During the First World War, the hospital became renowned as a pioneering centre for facial and plastic surgery led by Harold Gillies – known as the ‘father of plastic surgery’. Gillies was later knighted for his work.
Together with its convalescent sections, Frognal House had around 1,000 beds. Between 1917 and 1921, more than 11,000 plastic surgery operations were carried out on over 5,000 men who had been terribly disfigured during the fighting.
In 1974, a new Queen Mary's Hospital was built to replace the original Great War hospital.
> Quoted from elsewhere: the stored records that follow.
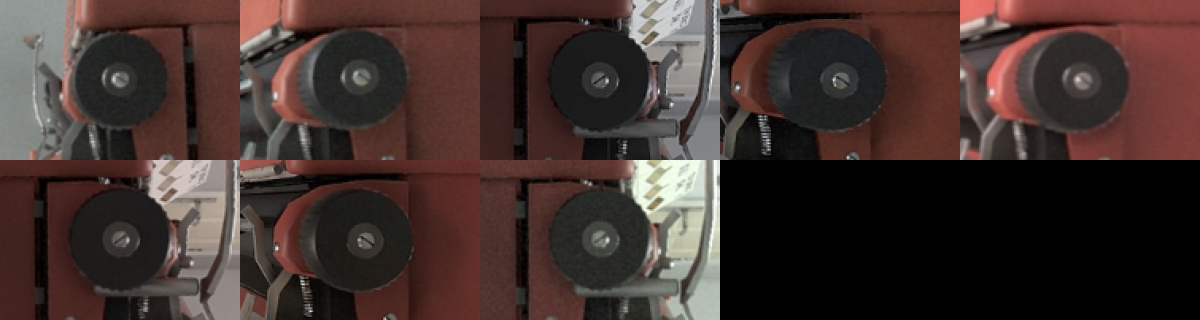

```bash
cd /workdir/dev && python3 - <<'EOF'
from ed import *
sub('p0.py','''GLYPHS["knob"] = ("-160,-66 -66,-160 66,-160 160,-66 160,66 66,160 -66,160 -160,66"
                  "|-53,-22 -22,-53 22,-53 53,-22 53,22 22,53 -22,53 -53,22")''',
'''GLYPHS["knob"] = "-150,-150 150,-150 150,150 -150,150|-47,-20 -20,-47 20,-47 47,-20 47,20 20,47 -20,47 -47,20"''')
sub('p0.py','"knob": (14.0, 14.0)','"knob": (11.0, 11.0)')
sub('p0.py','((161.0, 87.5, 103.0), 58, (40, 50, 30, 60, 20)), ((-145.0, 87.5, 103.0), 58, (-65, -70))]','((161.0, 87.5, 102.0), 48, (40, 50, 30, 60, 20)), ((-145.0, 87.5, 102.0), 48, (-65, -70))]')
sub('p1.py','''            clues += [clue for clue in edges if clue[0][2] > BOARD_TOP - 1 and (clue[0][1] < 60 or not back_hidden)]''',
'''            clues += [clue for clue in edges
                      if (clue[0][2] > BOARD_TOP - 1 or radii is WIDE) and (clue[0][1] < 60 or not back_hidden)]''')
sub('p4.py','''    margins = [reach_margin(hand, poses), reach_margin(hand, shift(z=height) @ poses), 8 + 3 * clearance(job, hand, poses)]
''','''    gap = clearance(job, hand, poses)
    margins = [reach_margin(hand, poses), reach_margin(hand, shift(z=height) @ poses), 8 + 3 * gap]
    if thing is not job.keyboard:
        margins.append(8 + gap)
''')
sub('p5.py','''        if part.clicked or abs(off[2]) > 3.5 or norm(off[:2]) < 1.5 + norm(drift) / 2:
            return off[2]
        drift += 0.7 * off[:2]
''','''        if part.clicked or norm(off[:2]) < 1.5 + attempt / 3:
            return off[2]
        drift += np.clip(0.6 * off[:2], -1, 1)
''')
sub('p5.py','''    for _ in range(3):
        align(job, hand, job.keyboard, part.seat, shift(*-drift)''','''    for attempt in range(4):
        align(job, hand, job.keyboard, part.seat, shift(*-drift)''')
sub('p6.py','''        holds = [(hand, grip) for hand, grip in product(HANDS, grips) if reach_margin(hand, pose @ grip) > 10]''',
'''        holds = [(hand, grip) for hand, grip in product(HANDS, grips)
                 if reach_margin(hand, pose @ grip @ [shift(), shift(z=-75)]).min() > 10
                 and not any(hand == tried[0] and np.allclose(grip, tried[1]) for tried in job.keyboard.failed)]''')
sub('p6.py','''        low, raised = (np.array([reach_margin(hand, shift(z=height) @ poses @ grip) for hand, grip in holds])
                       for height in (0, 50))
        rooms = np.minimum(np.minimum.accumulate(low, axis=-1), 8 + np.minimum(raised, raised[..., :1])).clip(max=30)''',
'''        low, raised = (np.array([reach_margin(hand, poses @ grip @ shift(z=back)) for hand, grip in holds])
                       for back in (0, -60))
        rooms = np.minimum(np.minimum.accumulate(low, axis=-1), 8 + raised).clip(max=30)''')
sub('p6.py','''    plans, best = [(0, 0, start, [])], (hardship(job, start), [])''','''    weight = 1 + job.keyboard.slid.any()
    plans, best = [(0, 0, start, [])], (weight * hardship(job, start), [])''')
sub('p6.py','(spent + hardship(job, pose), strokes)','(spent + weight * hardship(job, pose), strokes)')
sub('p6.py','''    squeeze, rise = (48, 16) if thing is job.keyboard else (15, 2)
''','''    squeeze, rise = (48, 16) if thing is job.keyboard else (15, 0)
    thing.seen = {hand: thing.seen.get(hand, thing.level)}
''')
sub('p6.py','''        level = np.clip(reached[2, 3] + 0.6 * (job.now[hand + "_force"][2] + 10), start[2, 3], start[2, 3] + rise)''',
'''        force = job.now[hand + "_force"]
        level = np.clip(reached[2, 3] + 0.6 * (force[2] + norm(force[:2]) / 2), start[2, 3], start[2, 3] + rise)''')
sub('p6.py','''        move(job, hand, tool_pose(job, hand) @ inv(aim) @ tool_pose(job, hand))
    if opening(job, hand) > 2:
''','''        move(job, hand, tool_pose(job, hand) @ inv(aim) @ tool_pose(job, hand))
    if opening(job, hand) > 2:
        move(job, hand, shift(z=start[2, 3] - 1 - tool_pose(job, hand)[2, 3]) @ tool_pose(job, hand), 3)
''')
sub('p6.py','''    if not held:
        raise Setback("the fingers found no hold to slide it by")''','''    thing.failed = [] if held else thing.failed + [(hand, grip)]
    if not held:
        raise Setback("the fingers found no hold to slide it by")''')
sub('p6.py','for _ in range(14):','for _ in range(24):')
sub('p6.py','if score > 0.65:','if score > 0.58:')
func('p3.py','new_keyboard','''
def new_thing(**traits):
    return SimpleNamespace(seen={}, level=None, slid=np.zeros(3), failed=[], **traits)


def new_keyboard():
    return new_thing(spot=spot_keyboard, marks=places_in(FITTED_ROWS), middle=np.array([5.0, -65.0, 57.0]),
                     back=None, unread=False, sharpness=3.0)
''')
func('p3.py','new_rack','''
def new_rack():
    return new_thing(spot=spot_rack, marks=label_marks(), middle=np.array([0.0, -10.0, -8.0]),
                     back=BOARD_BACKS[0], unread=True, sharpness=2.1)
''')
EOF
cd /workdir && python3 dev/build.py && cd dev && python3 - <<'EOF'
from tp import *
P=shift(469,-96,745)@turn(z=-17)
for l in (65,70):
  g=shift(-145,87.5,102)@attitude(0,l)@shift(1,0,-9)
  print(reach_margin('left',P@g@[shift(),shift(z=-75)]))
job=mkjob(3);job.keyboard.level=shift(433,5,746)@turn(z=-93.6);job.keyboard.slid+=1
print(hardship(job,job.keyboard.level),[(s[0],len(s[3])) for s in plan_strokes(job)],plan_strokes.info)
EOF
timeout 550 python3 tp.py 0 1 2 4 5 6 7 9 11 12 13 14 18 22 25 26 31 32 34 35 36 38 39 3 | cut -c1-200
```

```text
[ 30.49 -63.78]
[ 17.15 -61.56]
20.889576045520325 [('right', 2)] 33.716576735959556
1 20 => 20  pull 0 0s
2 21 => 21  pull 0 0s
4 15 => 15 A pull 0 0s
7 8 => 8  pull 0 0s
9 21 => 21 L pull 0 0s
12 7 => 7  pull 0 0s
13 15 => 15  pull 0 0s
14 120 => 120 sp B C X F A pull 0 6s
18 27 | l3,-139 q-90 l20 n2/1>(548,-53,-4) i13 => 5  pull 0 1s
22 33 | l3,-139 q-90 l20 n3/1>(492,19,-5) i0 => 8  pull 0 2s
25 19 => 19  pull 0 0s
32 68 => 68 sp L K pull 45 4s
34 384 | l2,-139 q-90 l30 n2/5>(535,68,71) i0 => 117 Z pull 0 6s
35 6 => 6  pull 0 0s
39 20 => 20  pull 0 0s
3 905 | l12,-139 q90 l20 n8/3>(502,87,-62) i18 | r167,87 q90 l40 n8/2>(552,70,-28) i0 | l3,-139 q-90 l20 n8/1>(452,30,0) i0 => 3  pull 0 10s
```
Sunrise Senior Living took over the building in November 1999 and turned it into a high quality care home that houses over 100 residents, including some in a specialised neighbourhood dedicated to dementia care.
To mark the home's key role in both the First World War and the development of plastic surgery, a plaque will be unveiled on Saturday 16th August by the Mayor of Bexley, Councillor Howard Marriner.
"As this year marks the centenary of the start of the Great War, we felt it was only fitting that we should also remember the role that Frognal House played." says Jeremy Garman, Senior Marketing Director for Sunrise in the UK. "It's amazing to think of the life-changing work that went on here."